Geologists use thin-section petrography to describe and classify rocks, soils, and sand. Archaeologists and conservation scientists use it to study many inorganic materials used in the production of cultural objects. Purposes of such analyses in cultural object studies include making correct material identifications, grouping similar objects, comparing materials-based groupings to art historical groupings, identifying the geological origin of the object or some of its components, and studying manufacturing technology. For some art materials, structural and mineralogical changes on weathered surfaces in comparison to unaltered interior sections of a sample may provide information concerning the authenticity of a piece. Thin sections have also been used to study the deterioration of inorganic art and architectural materials and to check the effects of conservation treatments on those materials.
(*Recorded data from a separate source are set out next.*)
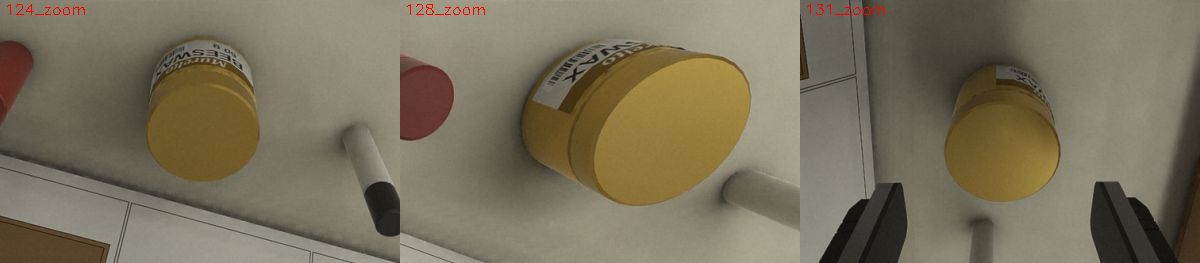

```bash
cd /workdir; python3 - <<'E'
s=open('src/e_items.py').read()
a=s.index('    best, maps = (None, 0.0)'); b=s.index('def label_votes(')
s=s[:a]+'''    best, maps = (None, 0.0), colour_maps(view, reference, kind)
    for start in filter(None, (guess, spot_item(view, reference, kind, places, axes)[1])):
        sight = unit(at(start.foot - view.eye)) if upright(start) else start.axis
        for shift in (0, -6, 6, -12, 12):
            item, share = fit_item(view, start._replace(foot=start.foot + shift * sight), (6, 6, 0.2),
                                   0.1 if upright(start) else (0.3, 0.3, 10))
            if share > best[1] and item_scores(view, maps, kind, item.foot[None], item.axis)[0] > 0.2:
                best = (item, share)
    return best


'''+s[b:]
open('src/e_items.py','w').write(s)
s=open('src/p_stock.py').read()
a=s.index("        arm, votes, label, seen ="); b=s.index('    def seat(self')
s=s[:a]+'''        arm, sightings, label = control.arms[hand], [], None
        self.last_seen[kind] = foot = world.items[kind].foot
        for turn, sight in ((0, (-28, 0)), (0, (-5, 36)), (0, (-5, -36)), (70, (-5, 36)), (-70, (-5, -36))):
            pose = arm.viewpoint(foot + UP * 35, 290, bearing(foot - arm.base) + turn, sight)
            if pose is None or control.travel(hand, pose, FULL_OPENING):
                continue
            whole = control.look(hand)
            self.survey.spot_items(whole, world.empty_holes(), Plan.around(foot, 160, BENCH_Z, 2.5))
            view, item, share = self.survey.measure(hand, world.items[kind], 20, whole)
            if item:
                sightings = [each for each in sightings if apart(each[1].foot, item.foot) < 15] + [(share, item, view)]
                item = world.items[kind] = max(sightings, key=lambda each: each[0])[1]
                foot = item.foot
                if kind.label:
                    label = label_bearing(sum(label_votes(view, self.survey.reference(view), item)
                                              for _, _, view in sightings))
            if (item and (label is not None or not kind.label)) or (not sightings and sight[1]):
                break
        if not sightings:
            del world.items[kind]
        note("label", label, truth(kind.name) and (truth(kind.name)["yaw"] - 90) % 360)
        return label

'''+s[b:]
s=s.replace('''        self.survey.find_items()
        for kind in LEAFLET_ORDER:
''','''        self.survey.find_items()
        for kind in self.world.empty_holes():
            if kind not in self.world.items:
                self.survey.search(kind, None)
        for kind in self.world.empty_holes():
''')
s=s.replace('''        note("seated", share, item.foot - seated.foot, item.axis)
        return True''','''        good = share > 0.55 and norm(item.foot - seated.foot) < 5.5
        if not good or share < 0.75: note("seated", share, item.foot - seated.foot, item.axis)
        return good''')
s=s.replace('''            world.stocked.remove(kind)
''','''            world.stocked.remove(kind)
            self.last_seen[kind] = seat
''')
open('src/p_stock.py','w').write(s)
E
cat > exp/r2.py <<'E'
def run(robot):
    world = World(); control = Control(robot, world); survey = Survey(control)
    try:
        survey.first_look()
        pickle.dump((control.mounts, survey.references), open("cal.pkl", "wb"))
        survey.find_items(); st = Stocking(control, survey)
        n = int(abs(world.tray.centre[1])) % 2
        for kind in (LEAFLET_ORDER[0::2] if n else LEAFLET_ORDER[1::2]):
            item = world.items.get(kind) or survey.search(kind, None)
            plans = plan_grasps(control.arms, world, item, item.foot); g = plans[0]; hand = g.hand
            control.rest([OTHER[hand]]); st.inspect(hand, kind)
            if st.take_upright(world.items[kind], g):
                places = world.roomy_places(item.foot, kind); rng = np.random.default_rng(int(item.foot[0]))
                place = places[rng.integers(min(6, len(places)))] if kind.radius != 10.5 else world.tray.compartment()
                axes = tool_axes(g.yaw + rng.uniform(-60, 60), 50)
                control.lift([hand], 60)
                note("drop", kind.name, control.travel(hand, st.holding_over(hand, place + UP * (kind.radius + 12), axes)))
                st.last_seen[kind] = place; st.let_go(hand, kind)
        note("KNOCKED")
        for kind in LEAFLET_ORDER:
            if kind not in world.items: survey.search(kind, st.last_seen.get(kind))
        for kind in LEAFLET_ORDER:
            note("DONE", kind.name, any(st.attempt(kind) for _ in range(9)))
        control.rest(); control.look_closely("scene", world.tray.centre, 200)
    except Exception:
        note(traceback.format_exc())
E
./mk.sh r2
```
One advantage of thin-section petrography is that the necessary equipment (a polarizing microscope) is relatively inexpensive, making the technique potentially available to almost any laboratory as a routine method of analysis. Although a significant investment in training and experience is required to use this technique to full advantage, thin-section analysis is still a very efficient way to obtain crucial information about many inorganic materials. The cost of purchasing and maintaining a polarizing microscope is much less than for other types of equipment used to study inorganic objects (such as a scanning electron microscope, electron beam microprobe, x-ray diffractometer, or elemental analysis instrumentation). All these alternatives, including thin-section petrography, require extensive training and experience in the materials being analyzed and in the theory underlying the instrument.
Although thin-section petrography was developed many decades ago, conservation science still does not utilize it to its full potential. Thin sections are often the most useful starting point for a study of inorganic materials, even if they may sometimes need to be supplemented by other approaches. They provide information not available by other analytical techniques.
To make a thin section, the sample material is mounted on a glass slide using an epoxy resin with a refractive index (1.54–1.55) essentially the same as that of quartz, a ubiquitous mineral found in almost all geological materils. Thin sections are then ground to a uniform thickness of 30 μm. Very porous or friable materials may be impregnated, and techniques for mounting loose grains have also been developed. A thin section may be protected by a coverslip, particularly important for friable specimens and other materials that might easily become damaged. However, if thin sections are left uncovered they can also be used for a variety of additional analytical techniques such as microhardness and microchemical tests, scanning electron microscopy with elemental analysis capabilities, or microprobe analysis (Hutchison 1974; Loretto 1984; Goodhew 1988; Reed 1993). Staining of uncovered sections can aid the identification of minerals that are otherwise difficult to differentiate in thin section. Examples of the use of stains include distinguishing between alkali and plagioclase feldspars and between calcite and dolomite (Allman and Lawrence 1972; Hutchison 1974).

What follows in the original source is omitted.